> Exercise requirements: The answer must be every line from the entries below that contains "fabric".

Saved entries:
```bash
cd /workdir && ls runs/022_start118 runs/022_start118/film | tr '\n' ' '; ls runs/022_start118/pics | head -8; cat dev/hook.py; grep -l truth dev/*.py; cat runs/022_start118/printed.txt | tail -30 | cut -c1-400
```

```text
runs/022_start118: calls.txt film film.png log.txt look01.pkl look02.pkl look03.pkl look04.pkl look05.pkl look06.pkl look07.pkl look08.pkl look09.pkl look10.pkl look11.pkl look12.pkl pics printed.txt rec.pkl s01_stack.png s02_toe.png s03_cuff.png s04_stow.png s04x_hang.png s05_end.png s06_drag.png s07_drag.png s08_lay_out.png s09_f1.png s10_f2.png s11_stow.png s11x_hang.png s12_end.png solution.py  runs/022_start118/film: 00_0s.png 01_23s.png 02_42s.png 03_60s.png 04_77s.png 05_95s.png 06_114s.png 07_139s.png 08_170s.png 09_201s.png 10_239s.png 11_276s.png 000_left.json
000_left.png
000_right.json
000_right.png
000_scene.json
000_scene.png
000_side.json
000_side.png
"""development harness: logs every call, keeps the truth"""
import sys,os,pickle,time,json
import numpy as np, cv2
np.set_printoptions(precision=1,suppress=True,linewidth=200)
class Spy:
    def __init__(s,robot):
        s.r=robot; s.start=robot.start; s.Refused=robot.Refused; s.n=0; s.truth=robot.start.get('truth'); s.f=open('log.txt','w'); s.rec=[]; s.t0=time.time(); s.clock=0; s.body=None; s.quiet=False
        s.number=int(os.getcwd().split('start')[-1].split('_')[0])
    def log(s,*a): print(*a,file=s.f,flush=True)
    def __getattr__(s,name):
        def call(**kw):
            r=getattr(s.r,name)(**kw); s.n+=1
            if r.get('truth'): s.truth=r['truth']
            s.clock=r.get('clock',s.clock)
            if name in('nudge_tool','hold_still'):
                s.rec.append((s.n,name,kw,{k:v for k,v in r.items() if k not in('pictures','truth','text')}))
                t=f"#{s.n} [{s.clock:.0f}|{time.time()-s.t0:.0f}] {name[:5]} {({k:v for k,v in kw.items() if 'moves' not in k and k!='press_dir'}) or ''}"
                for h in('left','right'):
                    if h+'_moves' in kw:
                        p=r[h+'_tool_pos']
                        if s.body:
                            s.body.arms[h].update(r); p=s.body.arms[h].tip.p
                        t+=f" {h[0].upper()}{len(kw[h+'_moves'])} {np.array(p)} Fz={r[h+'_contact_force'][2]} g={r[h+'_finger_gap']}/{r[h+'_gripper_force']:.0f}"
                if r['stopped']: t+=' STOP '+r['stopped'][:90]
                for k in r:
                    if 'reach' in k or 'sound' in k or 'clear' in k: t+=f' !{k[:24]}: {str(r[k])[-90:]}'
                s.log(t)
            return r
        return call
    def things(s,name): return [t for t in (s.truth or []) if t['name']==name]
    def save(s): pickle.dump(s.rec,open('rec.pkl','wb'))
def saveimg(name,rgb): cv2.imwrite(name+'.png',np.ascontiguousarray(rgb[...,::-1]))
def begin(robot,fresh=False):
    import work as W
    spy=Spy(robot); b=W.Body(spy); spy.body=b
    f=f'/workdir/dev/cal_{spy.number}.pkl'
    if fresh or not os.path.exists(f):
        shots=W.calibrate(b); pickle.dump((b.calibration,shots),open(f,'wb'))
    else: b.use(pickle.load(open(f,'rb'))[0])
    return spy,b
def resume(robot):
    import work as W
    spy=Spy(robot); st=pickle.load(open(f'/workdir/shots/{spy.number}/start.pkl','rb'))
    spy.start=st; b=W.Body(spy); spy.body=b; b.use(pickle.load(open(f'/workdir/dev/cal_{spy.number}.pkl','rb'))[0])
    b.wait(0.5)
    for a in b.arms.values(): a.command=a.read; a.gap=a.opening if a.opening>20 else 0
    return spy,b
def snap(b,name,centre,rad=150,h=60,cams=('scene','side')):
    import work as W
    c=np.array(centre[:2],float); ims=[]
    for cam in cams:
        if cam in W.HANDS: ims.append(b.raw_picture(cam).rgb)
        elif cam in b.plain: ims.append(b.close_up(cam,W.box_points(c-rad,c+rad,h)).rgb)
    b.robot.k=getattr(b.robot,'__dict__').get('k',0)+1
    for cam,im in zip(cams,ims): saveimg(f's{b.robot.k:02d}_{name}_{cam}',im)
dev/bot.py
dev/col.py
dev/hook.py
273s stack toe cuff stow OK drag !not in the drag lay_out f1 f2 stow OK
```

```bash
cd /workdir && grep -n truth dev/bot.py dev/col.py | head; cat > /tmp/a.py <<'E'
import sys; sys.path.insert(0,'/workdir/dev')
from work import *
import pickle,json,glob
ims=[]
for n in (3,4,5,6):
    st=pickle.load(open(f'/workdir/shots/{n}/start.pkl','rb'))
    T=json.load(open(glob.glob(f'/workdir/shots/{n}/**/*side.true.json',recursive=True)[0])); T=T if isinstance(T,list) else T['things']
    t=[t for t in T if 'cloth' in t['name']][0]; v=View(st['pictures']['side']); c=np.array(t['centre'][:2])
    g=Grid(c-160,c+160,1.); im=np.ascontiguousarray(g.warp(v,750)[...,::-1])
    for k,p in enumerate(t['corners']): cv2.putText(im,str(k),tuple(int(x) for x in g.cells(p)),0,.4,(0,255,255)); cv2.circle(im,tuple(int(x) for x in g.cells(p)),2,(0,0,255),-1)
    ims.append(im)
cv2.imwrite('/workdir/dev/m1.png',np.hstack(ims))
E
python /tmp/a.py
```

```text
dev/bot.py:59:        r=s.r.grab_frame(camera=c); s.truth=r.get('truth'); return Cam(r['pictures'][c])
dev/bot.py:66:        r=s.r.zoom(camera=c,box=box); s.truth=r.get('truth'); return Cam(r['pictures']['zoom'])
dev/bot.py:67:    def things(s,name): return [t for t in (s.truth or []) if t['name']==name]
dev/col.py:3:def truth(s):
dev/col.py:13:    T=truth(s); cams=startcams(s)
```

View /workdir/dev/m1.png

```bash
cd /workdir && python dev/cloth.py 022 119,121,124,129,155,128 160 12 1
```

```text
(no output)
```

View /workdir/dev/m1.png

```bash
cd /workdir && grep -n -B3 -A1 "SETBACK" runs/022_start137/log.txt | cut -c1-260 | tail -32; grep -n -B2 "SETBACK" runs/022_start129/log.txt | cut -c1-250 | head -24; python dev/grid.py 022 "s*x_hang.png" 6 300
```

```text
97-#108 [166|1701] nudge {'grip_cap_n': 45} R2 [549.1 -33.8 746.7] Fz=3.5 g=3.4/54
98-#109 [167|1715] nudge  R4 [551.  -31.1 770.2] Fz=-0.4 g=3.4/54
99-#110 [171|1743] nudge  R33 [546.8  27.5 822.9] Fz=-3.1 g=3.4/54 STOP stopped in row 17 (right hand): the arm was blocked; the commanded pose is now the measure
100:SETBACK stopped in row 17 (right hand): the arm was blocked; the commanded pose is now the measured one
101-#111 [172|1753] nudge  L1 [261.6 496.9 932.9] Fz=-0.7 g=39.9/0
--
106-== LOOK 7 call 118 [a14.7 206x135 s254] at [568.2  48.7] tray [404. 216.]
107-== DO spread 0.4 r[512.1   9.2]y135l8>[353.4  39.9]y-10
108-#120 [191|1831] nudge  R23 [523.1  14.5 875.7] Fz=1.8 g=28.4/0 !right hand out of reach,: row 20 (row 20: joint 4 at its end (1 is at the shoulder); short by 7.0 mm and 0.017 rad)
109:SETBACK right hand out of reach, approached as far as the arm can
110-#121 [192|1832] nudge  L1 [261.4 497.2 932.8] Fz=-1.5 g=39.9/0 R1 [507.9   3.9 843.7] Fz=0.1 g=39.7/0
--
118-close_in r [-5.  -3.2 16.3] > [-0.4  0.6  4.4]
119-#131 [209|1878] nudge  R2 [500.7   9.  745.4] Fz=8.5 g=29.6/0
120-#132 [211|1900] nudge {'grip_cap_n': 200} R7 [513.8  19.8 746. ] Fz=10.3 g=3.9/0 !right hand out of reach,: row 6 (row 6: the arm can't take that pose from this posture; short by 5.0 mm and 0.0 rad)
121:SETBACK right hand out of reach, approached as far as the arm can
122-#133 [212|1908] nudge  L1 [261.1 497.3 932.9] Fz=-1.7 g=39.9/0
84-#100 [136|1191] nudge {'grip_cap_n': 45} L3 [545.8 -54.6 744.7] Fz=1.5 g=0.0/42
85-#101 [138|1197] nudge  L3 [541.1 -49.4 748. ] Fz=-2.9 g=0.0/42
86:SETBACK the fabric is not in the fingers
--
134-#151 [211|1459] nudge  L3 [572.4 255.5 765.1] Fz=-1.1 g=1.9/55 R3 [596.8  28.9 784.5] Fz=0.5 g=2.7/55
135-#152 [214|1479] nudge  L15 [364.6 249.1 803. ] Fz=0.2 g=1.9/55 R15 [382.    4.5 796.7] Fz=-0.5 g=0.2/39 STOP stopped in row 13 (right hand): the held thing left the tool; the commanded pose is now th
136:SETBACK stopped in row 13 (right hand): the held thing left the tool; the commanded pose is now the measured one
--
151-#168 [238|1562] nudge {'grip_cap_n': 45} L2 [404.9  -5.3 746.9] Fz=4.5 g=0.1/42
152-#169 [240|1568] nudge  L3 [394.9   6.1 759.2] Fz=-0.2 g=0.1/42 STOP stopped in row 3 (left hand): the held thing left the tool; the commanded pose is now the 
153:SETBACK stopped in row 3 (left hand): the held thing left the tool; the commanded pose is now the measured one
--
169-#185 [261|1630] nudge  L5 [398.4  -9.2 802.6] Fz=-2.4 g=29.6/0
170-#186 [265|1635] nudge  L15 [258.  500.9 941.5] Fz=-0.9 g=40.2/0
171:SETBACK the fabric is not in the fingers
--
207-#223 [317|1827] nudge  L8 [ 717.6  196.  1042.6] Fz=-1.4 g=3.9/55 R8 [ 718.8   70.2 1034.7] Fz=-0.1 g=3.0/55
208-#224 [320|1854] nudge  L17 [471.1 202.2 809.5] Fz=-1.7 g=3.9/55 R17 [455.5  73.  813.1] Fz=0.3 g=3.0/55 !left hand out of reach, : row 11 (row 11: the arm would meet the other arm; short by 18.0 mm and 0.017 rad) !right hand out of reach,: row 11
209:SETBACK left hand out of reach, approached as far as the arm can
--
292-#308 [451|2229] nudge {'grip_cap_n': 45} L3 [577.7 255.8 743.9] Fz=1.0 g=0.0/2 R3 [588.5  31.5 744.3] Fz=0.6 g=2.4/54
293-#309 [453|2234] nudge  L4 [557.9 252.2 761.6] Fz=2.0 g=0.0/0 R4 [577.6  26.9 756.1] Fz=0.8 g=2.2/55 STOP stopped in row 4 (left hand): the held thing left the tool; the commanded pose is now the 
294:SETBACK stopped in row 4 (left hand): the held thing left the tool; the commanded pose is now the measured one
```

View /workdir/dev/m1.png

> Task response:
86:SETBACK the fabric is not in the fingers
171:SETBACK the fabric is not in the fingers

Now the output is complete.